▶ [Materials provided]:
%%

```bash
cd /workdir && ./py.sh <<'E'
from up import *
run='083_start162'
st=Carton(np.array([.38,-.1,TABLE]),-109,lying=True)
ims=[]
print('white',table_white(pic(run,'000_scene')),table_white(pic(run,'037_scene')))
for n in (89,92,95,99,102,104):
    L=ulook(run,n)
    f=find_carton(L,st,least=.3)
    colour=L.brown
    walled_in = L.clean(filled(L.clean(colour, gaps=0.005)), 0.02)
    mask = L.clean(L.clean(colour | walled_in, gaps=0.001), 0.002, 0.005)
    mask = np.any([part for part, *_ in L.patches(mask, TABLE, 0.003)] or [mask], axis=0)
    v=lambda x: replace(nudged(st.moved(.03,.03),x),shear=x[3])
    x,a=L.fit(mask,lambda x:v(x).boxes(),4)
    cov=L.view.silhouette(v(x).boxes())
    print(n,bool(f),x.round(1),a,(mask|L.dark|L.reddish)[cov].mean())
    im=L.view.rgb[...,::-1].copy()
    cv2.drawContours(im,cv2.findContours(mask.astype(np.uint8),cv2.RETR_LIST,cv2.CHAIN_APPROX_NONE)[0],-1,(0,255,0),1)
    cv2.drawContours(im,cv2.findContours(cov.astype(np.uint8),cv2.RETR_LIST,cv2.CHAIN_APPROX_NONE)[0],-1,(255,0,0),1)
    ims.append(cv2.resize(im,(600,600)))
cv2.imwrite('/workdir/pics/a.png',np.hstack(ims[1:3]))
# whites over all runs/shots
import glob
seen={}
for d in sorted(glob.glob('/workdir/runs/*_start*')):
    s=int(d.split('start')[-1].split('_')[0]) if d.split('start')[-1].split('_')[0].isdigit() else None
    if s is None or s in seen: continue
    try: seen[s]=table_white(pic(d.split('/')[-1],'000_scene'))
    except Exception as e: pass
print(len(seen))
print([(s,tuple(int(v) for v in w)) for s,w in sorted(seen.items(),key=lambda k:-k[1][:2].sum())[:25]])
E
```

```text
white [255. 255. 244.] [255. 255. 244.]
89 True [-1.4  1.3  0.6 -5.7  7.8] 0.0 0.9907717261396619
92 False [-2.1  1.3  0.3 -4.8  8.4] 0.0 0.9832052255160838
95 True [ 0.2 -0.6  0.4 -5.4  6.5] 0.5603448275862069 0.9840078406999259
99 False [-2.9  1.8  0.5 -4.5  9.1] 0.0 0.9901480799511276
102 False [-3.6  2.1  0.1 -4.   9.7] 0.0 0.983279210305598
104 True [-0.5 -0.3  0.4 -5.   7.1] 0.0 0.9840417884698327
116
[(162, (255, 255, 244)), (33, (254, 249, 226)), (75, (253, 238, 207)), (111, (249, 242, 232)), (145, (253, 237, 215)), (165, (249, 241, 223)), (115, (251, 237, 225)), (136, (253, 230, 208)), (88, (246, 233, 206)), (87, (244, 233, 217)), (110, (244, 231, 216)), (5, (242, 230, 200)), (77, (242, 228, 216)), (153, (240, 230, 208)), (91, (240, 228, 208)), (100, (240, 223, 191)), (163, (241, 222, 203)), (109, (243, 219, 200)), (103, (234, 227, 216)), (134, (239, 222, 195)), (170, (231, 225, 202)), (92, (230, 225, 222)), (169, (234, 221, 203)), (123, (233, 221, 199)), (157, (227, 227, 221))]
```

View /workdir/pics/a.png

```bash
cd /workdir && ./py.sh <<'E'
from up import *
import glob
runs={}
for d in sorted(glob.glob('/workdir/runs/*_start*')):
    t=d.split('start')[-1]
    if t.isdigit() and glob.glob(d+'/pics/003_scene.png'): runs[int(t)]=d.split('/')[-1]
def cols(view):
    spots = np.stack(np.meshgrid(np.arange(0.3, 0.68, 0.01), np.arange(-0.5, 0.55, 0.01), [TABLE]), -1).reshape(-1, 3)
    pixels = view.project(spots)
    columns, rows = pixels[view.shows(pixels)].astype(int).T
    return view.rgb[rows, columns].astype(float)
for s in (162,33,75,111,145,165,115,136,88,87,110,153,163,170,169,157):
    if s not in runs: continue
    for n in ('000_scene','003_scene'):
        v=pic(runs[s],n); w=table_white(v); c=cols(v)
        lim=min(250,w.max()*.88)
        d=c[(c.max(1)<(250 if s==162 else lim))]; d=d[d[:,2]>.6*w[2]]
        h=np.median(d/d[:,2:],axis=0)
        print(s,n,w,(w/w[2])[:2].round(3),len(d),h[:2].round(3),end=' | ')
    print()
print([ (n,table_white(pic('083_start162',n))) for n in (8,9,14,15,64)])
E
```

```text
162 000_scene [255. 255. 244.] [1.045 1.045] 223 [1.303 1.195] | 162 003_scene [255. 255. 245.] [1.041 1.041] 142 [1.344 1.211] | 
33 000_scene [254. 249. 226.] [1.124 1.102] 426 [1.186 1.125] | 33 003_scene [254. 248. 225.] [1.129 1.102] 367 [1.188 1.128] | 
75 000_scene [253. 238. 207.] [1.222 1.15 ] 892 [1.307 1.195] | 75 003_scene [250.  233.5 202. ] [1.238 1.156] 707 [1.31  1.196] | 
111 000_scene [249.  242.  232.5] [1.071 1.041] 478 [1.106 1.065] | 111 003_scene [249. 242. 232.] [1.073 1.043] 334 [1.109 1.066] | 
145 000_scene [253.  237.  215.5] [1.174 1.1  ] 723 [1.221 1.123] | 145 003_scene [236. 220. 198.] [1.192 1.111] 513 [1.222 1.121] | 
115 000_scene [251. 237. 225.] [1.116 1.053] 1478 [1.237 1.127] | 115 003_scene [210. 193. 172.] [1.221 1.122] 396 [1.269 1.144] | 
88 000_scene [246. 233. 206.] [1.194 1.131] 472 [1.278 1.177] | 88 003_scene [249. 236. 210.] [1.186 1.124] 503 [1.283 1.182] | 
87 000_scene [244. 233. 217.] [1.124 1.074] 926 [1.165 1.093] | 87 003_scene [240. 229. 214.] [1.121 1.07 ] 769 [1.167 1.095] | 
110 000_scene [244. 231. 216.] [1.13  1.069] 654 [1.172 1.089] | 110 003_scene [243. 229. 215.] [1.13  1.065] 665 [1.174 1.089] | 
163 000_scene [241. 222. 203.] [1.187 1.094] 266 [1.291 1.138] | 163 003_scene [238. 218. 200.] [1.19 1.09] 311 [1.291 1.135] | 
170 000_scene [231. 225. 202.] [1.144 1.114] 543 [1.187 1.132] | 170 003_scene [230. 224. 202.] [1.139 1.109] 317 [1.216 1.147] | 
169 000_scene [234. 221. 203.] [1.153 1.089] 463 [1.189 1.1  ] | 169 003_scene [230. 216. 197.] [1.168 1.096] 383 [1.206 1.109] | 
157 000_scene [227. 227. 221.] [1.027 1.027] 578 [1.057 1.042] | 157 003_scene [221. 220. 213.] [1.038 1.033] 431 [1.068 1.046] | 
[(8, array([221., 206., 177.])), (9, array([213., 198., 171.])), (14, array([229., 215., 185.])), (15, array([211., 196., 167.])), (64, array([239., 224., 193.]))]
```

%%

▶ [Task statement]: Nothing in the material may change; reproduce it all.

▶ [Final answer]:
```bash
cd /workdir && ./py.sh <<'E'
from up import *
run='083_start162'
st=Carton(np.array([.38,-.1,TABLE]),-109,lying=True)
ims=[]
print('white',table_white(pic(run,'000_scene')),table_white(pic(run,'037_scene')))
for n in (89,92,95,99,102,104):
    L=ulook(run,n)
    f=find_carton(L,st,least=.3)
    colour=L.brown
    walled_in = L.clean(filled(L.clean(colour, gaps=0.005)), 0.02)
    mask = L.clean(L.clean(colour | walled_in, gaps=0.001), 0.002, 0.005)
    mask = np.any([part for part, *_ in L.patches(mask, TABLE, 0.003)] or [mask], axis=0)
    v=lambda x: replace(nudged(st.moved(.03,.03),x),shear=x[3])
    x,a=L.fit(mask,lambda x:v(x).boxes(),4)
    cov=L.view.silhouette(v(x).boxes())
    print(n,bool(f),x.round(1),a,(mask|L.dark|L.reddish)[cov].mean())
    im=L.view.rgb[...,::-1].copy()
    cv2.drawContours(im,cv2.findContours(mask.astype(np.uint8),cv2.RETR_LIST,cv2.CHAIN_APPROX_NONE)[0],-1,(0,255,0),1)
    cv2.drawContours(im,cv2.findContours(cov.astype(np.uint8),cv2.RETR_LIST,cv2.CHAIN_APPROX_NONE)[0],-1,(255,0,0),1)
    ims.append(cv2.resize(im,(600,600)))
cv2.imwrite('/workdir/pics/a.png',np.hstack(ims[1:3]))
# whites over all runs/shots
import glob
seen={}
for d in sorted(glob.glob('/workdir/runs/*_start*')):
    s=int(d.split('start')[-1].split('_')[0]) if d.split('start')[-1].split('_')[0].isdigit() else None
    if s is None or s in seen: continue
    try: seen[s]=table_white(pic(d.split('/')[-1],'000_scene'))
    except Exception as e: pass
print(len(seen))
print([(s,tuple(int(v) for v in w)) for s,w in sorted(seen.items(),key=lambda k:-k[1][:2].sum())[:25]])
E
```

```text
white [255. 255. 244.] [255. 255. 244.]
89 True [-1.4  1.3  0.6 -5.7  7.8] 0.0 0.9907717261396619
92 False [-2.1  1.3  0.3 -4.8  8.4] 0.0 0.9832052255160838
95 True [ 0.2 -0.6  0.4 -5.4  6.5] 0.5603448275862069 0.9840078406999259
99 False [-2.9  1.8  0.5 -4.5  9.1] 0.0 0.9901480799511276
102 False [-3.6  2.1  0.1 -4.   9.7] 0.0 0.983279210305598
104 True [-0.5 -0.3  0.4 -5.   7.1] 0.0 0.9840417884698327
116
[(162, (255, 255, 244)), (33, (254, 249, 226)), (75, (253, 238, 207)), (111, (249, 242, 232)), (145, (253, 237, 215)), (165, (249, 241, 223)), (115, (251, 237, 225)), (136, (253, 230, 208)), (88, (246, 233, 206)), (87, (244, 233, 217)), (110, (244, 231, 216)), (5, (242, 230, 200)), (77, (242, 228, 216)), (153, (240, 230, 208)), (91, (240, 228, 208)), (100, (240, 223, 191)), (163, (241, 222, 203)), (109, (243, 219, 200)), (103, (234, 227, 216)), (134, (239, 222, 195)), (170, (231, 225, 202)), (92, (230, 225, 222)), (169, (234, 221, 203)), (123, (233, 221, 199)), (157, (227, 227, 221))]
```

View /workdir/pics/a.png

```bash
cd /workdir && ./py.sh <<'E'
from up import *
import glob
runs={}
for d in sorted(glob.glob('/workdir/runs/*_start*')):
    t=d.split('start')[-1]
    if t.isdigit() and glob.glob(d+'/pics/003_scene.png'): runs[int(t)]=d.split('/')[-1]
def cols(view):
    spots = np.stack(np.meshgrid(np.arange(0.3, 0.68, 0.01), np.arange(-0.5, 0.55, 0.01), [TABLE]), -1).reshape(-1, 3)
    pixels = view.project(spots)
    columns, rows = pixels[view.shows(pixels)].astype(int).T
    return view.rgb[rows, columns].astype(float)
for s in (162,33,75,111,145,165,115,136,88,87,110,153,163,170,169,157):
    if s not in runs: continue
    for n in ('000_scene','003_scene'):
        v=pic(runs[s],n); w=table_white(v); c=cols(v)
        lim=min(250,w.max()*.88)
        d=c[(c.max(1)<(250 if s==162 else lim))]; d=d[d[:,2]>.6*w[2]]
        h=np.median(d/d[:,2:],axis=0)
        print(s,n,w,(w/w[2])[:2].round(3),len(d),h[:2].round(3),end=' | ')
    print()
print([ (n,table_white(pic('083_start162',n))) for n in (8,9,14,15,64)])
E
```

```text
162 000_scene [255. 255. 244.] [1.045 1.045] 223 [1.303 1.195] | 162 003_scene [255. 255. 245.] [1.041 1.041] 142 [1.344 1.211] | 
33 000_scene [254. 249. 226.] [1.124 1.102] 426 [1.186 1.125] | 33 003_scene [254. 248. 225.] [1.129 1.102] 367 [1.188 1.128] | 
75 000_scene [253. 238. 207.] [1.222 1.15 ] 892 [1.307 1.195] | 75 003_scene [250.  233.5 202. ] [1.238 1.156] 707 [1.31  1.196] | 
111 000_scene [249.  242.  232.5] [1.071 1.041] 478 [1.106 1.065] | 111 003_scene [249. 242. 232.] [1.073 1.043] 334 [1.109 1.066] | 
145 000_scene [253.  237.  215.5] [1.174 1.1  ] 723 [1.221 1.123] | 145 003_scene [236. 220. 198.] [1.192 1.111] 513 [1.222 1.121] | 
115 000_scene [251. 237. 225.] [1.116 1.053] 1478 [1.237 1.127] | 115 003_scene [210. 193. 172.] [1.221 1.122] 396 [1.269 1.144] | 
88 000_scene [246. 233. 206.] [1.194 1.131] 472 [1.278 1.177] | 88 003_scene [249. 236. 210.] [1.186 1.124] 503 [1.283 1.182] | 
87 000_scene [244. 233. 217.] [1.124 1.074] 926 [1.165 1.093] | 87 003_scene [240. 229. 214.] [1.121 1.07 ] 769 [1.167 1.095] | 
110 000_scene [244. 231. 216.] [1.13  1.069] 654 [1.172 1.089] | 110 003_scene [243. 229. 215.] [1.13  1.065] 665 [1.174 1.089] | 
163 000_scene [241. 222. 203.] [1.187 1.094] 266 [1.291 1.138] | 163 003_scene [238. 218. 200.] [1.19 1.09] 311 [1.291 1.135] | 
170 000_scene [231. 225. 202.] [1.144 1.114] 543 [1.187 1.132] | 170 003_scene [230. 224. 202.] [1.139 1.109] 317 [1.216 1.147] | 
169 000_scene [234. 221. 203.] [1.153 1.089] 463 [1.189 1.1  ] | 169 003_scene [230. 216. 197.] [1.168 1.096] 383 [1.206 1.109] | 
157 000_scene [227. 227. 221.] [1.027 1.027] 578 [1.057 1.042] | 157 003_scene [221. 220. 213.] [1.038 1.033] 431 [1.068 1.046] | 
[(8, array([221., 206., 177.])), (9, array([213., 198., 171.])), (14, array([229., 215., 185.])), (15, array([211., 196., 167.])), (64, array([239., 224., 193.]))]
```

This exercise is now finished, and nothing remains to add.